たとえ、ジャイアントの一体が悲鳴をあげたことによって彼らがここに来たとしてもだ。
フライで少し浮き上がったミアの魔法攻撃が、混乱するホブゴブリンたちを痛めつける。
ワールウィンドによってホブゴブリンの退路を断ち、一列に並ぶ彼らをライトニングで何度も打ちのめす。
楽勝ムードに見えるが、じつは時間との勝負だ。
十数メートル先で足止めしているジャイアントが、いつ足場をちからまかせに破壊してくるか。
それまでにこのホブゴブリンたちを始末できるか。
と……。
まだ穴に落ちていない四体が誰も倒れないうちに、ぼくがレベルアップする。
ってことは、穴に落ちた六体だけで経験値が溜まったか……。
※
「さて、それじゃ」
ぼくは白い部屋で、さっそくPCに向かう。
ミアに了解をとったあと、召喚魔法のレベルを上げる。
これで、ようやく本格的な準備が整う、か。
問題は倒した敵の宝石を拾えないから、まだメニー・タンズの魔法を買えないことだけど……。
いまは目の前の敵を片づける方が重要だ。
和久:レベル22 付与魔法5/召喚魔法6→7 スキルポイント8→1
ぼくたちはもとの場所に戻る。
※
戦場に戻ってすぐ。
ミアはさらに、ライトニングを放つ。
ホブゴブリンのうち一体を仕留めてみせる。
「こいつら、あんまりタフくない」
さらにもう一発のライトニングで、もう一体のホブゴブリンが血の海に沈む。
ここでミアがレベルアップ。
※
「む、むむ。

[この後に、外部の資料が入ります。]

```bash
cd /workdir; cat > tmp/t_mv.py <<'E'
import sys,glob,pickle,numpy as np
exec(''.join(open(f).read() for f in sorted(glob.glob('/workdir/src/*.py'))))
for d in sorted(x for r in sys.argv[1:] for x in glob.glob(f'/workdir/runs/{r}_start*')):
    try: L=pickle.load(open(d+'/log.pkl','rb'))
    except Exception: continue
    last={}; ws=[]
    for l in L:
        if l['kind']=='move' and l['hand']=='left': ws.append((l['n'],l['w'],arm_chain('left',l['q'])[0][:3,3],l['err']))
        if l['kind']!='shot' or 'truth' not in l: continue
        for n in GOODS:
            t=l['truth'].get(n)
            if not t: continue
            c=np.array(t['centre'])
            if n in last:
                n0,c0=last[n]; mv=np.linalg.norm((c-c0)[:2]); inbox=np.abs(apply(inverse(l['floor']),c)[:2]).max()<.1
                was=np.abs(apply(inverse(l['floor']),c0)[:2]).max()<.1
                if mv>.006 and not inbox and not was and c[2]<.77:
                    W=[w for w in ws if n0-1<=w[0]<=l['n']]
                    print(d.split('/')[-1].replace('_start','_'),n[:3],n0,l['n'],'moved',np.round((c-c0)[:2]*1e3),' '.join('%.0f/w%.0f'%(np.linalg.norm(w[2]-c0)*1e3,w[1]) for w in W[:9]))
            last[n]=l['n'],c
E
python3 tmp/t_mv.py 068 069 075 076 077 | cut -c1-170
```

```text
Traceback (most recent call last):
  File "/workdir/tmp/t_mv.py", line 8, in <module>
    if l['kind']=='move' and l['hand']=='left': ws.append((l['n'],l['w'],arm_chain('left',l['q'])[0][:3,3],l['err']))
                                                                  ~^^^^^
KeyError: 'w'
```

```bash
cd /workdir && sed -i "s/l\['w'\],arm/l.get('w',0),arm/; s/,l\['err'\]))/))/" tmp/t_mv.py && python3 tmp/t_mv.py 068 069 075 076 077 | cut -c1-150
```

ホブゴブ八体目でわたし、レベルアップ……」
白い部屋で、ぼくとミアは経験値の計算をする。
ホブゴブリン八体を倒したとして……。
ホブゴブリンの経験値は、おそらく。
「オーク四体分、でほぼアタリ」
ミアがいう。
ぼくも同意する。
間違いないだろう。
数が多い敵の経験値は、計算しやすいな。
ミアのスキルポイントは温存する。
まず風魔法をランク6にしたい。
ミア:レベル15 地魔法4/風魔法5 スキルポイント5
もとの場所に戻る。
※
残るホブゴブリンは二体。
だがここに至り、二体は協力して、背後に存在するワール・ウィンドでできた突風の壁を突破しようと試みる。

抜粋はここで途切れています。